This is a special collaboration between my Papa and I for Fathers’ Day!
The quarantine gave me the opportunity to grow something and succeed, for the first time. Dad, meanwhile, has had years of experience. He planted anywhere he could. He grew pechay, beans, and other vegetables in his plots at home, at school, and even at their neighbor’s. He oversaw family integrated farms in a coastal town in Ilocos. They had cattle, pigs, bangus, tilapia, prawns, corn, rice, onions, and peanuts. He would drive the tractors and plow the fields. He loved working under the sun and being surrounded by the elements. It was his first love.
He has been working as a lawyer for the last 30+ years and has been expressing a desire to get back into working with the earth again, but there was never time. Staying at home at this time gave him the opportunity to pick it up again and it gave me the chance to understand my papa’s heart.

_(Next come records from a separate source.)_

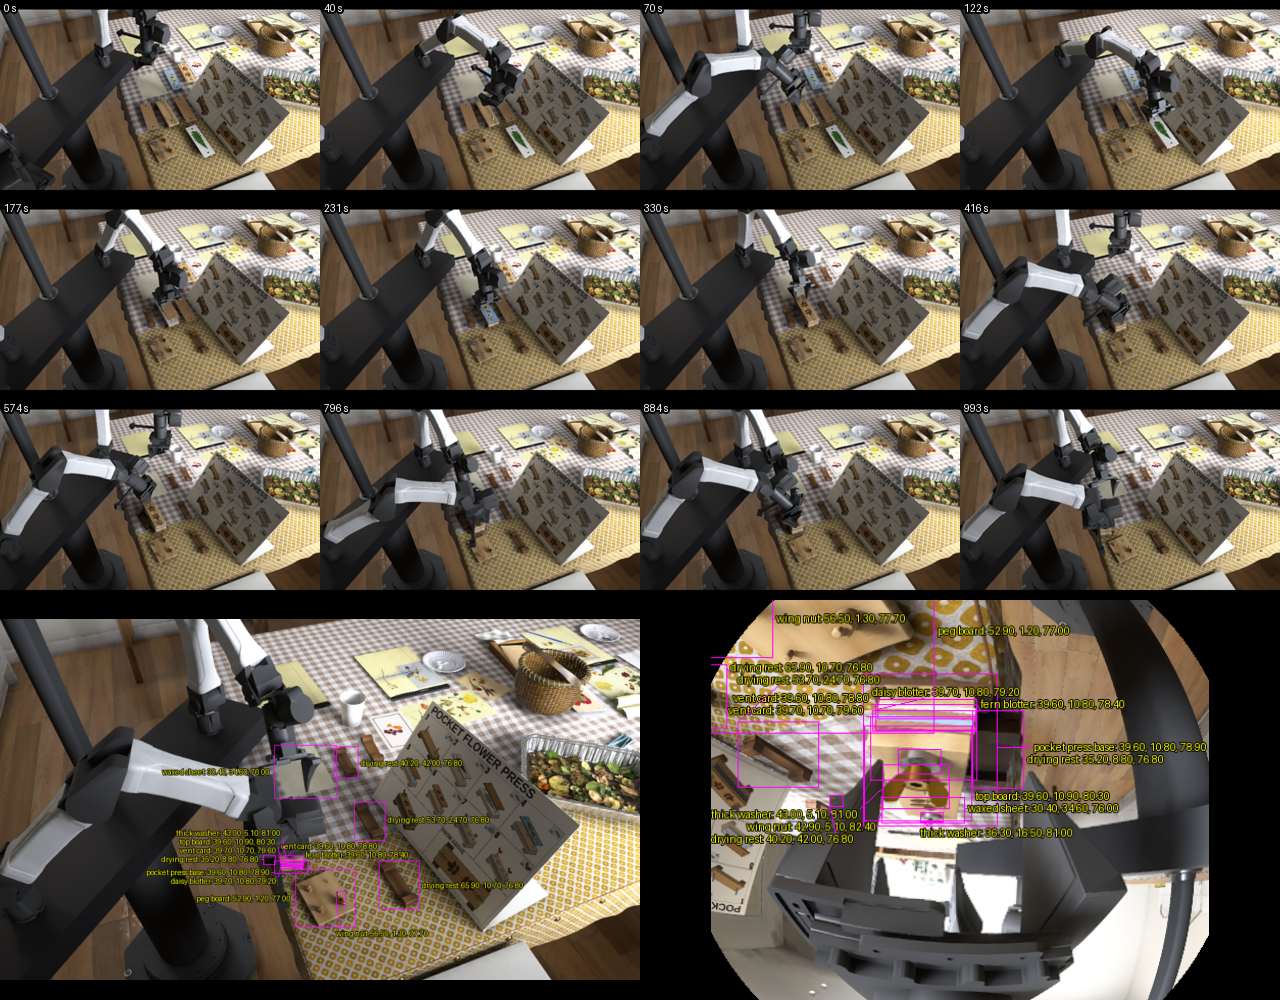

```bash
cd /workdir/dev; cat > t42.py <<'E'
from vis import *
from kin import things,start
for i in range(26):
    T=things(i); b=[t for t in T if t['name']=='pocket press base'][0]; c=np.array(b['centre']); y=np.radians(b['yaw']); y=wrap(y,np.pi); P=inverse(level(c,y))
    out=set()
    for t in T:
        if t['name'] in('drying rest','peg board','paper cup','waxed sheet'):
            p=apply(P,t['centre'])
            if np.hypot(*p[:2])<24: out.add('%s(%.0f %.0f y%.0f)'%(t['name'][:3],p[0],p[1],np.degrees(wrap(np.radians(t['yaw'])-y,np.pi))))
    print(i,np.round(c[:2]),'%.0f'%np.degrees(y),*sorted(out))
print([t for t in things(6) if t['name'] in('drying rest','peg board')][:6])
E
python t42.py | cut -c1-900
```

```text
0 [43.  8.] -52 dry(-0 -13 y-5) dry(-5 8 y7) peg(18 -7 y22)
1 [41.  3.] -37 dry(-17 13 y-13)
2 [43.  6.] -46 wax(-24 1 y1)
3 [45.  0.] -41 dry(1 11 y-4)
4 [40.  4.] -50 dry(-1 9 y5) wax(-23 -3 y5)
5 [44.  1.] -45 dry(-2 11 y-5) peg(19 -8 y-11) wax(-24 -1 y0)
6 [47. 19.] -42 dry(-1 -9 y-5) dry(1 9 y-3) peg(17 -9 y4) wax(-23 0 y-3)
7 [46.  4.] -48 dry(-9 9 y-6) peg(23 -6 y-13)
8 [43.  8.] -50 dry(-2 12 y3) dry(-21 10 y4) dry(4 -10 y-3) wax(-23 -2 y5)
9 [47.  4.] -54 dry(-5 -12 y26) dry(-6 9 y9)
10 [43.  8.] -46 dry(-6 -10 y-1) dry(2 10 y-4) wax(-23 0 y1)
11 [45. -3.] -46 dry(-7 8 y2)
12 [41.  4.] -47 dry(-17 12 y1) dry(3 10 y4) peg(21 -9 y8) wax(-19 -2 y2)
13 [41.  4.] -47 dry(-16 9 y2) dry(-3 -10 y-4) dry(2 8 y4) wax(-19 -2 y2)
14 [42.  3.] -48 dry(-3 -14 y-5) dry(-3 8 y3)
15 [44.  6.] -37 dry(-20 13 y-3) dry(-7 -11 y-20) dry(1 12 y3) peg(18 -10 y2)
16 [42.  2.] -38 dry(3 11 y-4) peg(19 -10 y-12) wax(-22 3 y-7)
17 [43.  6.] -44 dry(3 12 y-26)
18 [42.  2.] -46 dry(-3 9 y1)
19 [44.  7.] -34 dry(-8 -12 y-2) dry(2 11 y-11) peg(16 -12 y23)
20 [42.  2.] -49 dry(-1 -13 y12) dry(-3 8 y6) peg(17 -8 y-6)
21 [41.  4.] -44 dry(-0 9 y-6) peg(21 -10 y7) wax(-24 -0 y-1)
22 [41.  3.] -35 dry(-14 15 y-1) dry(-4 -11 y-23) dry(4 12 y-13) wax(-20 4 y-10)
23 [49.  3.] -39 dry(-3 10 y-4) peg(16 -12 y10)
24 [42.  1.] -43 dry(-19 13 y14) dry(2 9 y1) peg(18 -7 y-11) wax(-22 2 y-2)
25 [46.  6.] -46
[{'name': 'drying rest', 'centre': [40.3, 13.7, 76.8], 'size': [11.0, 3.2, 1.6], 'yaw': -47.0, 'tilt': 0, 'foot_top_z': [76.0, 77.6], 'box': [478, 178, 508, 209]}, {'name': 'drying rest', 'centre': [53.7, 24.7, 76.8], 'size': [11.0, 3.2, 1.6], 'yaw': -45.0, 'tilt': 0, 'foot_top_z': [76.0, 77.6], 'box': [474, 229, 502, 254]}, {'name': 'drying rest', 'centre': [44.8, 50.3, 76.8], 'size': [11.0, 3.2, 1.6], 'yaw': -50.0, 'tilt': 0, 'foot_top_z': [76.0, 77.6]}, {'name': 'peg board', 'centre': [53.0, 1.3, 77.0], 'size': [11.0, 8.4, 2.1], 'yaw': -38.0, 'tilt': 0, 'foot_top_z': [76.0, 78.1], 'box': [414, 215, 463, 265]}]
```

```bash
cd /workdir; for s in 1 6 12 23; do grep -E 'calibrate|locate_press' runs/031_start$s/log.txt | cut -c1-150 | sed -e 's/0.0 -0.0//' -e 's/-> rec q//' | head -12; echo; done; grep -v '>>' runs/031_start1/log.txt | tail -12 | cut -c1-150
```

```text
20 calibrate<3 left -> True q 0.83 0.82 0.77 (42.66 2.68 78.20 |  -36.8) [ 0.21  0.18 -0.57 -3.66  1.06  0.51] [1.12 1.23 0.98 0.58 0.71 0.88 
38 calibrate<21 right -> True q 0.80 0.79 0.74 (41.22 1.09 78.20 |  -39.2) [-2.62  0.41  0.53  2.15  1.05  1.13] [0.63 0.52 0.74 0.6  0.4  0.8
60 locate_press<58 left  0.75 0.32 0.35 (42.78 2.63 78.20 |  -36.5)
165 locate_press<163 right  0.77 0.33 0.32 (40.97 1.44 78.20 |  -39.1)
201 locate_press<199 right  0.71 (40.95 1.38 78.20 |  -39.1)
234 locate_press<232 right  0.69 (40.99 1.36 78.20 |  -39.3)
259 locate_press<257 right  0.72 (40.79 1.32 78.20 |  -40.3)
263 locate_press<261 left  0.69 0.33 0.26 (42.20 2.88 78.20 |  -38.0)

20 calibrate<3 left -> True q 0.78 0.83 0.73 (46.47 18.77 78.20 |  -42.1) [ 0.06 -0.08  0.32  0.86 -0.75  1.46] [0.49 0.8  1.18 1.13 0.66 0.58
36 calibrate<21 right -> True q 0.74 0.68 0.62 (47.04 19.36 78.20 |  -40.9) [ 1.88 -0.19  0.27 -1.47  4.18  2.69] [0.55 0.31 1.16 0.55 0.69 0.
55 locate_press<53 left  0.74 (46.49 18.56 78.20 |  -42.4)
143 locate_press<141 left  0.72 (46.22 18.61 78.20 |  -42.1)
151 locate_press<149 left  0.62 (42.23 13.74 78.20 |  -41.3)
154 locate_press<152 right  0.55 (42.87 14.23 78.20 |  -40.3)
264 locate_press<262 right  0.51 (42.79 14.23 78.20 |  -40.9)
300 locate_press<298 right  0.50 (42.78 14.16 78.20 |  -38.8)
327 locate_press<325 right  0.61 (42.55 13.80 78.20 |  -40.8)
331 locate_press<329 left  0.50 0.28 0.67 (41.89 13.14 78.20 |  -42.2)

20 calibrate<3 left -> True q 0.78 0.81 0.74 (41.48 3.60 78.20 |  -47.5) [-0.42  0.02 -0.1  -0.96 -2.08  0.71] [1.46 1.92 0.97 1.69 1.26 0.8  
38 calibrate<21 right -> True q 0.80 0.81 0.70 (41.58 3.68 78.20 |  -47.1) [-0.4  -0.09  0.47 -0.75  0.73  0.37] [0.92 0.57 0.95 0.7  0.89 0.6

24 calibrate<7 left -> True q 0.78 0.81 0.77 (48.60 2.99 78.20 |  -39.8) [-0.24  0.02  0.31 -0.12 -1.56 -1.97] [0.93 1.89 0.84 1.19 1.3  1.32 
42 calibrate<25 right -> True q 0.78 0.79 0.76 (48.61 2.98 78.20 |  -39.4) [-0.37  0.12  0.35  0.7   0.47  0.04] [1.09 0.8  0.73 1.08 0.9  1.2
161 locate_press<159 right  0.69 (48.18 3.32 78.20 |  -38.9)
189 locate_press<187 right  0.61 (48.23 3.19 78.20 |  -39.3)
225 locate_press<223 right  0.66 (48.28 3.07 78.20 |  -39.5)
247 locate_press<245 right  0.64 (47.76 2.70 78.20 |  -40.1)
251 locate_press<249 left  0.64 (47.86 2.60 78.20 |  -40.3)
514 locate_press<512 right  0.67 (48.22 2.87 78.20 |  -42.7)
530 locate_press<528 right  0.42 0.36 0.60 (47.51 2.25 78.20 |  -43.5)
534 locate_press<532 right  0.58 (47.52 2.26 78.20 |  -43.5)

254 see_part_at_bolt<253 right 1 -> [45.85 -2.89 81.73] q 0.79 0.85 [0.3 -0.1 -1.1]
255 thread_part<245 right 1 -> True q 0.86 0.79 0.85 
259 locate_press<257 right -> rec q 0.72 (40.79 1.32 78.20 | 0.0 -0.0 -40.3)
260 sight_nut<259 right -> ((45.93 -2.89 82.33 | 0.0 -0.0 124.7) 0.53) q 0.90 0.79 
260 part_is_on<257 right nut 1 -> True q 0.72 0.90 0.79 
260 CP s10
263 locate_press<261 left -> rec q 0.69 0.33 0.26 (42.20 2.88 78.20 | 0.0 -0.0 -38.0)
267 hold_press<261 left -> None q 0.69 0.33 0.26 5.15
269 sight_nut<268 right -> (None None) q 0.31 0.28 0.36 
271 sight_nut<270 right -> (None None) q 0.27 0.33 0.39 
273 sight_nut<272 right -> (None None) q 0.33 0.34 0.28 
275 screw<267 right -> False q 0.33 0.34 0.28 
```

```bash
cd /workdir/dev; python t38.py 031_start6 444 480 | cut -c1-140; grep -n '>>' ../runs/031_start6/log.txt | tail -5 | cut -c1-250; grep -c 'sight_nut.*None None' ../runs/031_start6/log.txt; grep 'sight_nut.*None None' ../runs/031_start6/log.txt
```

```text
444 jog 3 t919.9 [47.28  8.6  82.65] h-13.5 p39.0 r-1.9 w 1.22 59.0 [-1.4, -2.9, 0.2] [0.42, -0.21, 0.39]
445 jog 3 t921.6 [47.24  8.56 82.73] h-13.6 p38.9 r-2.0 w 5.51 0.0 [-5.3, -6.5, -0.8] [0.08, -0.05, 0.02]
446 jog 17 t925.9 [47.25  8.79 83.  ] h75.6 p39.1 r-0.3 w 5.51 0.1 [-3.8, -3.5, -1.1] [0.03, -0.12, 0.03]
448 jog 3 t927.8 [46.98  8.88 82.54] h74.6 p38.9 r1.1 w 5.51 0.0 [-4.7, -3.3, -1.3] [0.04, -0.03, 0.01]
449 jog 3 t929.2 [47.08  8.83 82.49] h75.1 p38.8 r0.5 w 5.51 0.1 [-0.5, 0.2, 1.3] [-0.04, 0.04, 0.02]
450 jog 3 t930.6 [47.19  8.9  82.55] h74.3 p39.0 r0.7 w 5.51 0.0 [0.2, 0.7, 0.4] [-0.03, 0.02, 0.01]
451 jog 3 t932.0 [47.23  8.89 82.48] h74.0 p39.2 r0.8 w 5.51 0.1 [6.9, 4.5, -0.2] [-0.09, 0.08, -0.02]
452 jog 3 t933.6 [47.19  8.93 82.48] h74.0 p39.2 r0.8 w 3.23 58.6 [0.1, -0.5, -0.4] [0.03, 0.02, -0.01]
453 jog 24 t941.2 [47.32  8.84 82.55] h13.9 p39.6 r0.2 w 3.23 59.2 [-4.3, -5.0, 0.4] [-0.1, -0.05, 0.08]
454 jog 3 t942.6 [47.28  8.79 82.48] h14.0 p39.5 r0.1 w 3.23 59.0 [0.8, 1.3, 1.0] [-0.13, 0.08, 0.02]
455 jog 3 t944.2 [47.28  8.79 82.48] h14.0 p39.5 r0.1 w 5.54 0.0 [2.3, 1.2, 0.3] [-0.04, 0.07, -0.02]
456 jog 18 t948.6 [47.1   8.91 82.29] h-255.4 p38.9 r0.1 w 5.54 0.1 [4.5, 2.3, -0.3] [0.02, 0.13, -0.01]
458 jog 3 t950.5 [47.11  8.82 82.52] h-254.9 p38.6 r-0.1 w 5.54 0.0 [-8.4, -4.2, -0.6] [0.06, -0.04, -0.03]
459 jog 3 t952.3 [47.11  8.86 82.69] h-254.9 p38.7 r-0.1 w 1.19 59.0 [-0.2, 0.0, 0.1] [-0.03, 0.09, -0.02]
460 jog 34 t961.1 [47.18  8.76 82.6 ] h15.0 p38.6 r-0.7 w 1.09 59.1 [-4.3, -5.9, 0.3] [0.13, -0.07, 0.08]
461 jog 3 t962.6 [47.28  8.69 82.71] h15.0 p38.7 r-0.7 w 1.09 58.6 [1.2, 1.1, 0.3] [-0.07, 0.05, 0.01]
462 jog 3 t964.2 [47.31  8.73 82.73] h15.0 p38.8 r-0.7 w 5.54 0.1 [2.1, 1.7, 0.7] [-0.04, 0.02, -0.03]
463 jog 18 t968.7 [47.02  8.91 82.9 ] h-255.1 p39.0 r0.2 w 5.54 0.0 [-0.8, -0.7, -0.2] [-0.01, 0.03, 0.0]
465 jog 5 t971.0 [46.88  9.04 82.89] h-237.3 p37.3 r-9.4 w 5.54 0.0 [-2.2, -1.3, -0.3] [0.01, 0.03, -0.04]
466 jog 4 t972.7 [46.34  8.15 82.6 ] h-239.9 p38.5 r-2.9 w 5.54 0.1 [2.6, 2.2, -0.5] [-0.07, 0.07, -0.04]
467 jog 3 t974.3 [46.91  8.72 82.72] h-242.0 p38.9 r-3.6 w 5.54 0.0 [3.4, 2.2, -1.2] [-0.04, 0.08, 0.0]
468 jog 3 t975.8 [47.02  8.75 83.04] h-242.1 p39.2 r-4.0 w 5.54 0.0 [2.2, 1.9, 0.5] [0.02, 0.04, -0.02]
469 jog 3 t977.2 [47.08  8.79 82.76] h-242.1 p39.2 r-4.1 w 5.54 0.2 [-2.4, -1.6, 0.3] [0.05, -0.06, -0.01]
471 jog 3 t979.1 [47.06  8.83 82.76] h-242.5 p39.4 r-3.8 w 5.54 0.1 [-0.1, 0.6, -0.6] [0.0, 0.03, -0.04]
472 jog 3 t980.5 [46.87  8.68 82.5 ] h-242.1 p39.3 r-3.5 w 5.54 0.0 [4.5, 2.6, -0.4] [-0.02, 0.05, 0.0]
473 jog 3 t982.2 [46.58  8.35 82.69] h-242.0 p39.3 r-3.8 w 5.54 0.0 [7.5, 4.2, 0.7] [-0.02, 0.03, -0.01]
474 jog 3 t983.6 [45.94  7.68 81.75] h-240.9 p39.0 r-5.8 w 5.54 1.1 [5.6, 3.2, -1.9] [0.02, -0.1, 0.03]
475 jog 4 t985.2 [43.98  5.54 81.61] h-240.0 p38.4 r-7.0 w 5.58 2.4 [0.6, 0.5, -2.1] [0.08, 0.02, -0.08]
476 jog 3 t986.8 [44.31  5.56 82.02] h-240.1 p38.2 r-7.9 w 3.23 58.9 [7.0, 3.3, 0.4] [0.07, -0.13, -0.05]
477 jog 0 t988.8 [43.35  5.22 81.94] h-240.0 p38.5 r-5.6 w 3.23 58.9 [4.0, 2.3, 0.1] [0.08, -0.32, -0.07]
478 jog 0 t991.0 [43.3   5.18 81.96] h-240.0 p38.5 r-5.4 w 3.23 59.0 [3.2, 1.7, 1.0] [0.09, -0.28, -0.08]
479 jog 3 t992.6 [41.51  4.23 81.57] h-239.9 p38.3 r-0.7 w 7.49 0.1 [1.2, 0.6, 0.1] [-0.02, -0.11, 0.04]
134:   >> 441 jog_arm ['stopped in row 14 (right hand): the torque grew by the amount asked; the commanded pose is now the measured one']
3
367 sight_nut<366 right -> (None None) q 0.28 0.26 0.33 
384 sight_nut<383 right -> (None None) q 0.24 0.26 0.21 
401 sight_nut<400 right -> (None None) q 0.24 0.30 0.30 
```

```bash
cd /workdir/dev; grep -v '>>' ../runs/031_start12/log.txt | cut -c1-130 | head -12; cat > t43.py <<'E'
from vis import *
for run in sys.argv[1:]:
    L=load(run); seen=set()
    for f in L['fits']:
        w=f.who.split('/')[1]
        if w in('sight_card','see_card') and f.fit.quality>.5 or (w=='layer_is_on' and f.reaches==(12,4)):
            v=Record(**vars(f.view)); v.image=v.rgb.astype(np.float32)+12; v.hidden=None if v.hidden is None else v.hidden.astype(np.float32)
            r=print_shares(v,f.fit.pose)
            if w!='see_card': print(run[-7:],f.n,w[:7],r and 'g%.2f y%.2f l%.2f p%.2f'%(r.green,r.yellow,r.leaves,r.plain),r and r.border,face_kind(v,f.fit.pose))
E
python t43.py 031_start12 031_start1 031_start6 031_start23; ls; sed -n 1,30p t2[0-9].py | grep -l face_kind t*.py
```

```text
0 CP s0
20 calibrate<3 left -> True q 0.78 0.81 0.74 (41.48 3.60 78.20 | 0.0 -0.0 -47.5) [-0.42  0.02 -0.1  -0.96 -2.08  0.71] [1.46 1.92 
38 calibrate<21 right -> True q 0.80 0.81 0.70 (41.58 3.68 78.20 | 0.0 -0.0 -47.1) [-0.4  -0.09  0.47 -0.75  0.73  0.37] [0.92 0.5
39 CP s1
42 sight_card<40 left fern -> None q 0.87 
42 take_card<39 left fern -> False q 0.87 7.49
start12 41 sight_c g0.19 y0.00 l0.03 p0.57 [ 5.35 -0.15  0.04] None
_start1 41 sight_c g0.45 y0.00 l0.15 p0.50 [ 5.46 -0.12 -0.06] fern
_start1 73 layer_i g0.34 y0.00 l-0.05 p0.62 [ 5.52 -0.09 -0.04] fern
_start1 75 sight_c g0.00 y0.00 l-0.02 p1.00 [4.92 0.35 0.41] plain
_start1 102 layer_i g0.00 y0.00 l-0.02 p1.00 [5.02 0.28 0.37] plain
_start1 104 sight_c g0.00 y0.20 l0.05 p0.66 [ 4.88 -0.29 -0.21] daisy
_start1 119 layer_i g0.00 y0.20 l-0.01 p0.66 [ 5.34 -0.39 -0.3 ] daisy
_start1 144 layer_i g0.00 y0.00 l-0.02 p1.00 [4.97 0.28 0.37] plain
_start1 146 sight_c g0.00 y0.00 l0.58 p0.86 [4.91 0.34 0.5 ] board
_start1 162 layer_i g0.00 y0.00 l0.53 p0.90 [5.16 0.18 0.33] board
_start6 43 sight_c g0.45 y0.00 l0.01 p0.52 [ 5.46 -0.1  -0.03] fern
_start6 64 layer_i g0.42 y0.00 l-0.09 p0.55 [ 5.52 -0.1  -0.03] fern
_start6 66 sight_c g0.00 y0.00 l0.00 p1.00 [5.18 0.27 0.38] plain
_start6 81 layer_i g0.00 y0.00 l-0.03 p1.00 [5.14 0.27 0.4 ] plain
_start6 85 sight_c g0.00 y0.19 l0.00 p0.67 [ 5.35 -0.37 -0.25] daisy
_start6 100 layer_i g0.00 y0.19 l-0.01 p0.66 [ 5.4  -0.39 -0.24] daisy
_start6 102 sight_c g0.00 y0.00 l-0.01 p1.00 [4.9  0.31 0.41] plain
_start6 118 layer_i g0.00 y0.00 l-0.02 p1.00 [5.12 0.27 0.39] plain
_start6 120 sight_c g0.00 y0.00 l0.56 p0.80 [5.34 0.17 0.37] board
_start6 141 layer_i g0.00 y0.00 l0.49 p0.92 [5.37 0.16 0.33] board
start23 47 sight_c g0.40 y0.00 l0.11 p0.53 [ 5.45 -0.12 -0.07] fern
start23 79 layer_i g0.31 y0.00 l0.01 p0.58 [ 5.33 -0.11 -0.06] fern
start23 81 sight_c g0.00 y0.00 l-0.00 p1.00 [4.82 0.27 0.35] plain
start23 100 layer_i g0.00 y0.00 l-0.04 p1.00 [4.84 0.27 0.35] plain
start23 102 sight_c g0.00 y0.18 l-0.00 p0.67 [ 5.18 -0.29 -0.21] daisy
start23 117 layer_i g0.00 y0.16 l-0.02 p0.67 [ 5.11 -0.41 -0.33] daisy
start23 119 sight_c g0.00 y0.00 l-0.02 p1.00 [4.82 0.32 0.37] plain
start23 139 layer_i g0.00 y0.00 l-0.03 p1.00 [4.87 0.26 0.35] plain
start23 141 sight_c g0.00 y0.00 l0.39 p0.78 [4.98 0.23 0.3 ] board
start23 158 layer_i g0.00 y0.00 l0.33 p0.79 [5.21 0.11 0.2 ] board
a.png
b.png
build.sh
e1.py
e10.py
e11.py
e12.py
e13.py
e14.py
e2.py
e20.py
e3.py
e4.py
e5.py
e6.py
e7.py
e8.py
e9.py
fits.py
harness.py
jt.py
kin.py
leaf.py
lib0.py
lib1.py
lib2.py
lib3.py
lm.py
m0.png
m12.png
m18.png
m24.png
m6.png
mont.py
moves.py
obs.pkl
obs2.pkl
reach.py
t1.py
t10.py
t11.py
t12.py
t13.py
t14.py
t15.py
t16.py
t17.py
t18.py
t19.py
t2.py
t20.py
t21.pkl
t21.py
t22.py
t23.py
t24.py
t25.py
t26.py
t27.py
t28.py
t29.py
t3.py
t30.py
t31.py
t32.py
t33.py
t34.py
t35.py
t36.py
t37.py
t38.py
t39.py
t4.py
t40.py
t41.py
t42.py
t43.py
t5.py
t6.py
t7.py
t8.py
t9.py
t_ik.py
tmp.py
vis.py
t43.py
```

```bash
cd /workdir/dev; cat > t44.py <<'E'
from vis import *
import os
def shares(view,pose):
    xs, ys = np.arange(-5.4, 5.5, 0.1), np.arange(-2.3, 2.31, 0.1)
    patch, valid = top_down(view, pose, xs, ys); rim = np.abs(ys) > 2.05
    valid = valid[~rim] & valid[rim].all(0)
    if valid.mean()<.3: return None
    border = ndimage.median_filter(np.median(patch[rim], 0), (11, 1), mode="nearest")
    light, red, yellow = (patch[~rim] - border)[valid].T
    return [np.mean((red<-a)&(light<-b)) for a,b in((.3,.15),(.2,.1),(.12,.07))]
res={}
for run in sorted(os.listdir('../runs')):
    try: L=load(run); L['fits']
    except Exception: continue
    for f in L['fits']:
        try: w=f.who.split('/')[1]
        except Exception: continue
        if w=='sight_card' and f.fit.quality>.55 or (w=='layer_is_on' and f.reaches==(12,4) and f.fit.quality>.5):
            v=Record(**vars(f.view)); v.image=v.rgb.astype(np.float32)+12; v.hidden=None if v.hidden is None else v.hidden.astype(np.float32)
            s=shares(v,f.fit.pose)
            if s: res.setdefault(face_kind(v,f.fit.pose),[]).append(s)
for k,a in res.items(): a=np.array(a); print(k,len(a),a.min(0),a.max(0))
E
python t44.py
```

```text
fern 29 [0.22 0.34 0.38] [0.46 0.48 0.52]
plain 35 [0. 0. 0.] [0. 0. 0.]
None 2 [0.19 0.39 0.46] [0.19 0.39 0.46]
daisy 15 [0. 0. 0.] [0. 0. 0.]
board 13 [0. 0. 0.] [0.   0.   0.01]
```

During the quarantine, my parents were home a lot and my dad finally had the time to create a small greenhouse and do some gardening. My dad loves doing things with his hands. In his free time, you can always find him cleaning, or doing handyman stuff, repairing one thing or another. I learned most of what I know about anything like that from him. I am extremely appreciative of my dad and all he’s taught me.
I’m continuing to learn from him and it is a privilege to keep learning alongside him. We’ve reflected together and compiled Five Lessons from Our Garden that we’d like to share to you today!
- Preparation is key
I am the kind of person who wants to jump on a new idea or creative project as soon as I think about it. I’m more of a “WOOOO LET’S GOOOO” kind of person, while my dad is definitely a “Hold on, what’s the plan?” kind of person.
Having someone like that in my life is so grounding. He always supports me in what I want to do, but never carelessly.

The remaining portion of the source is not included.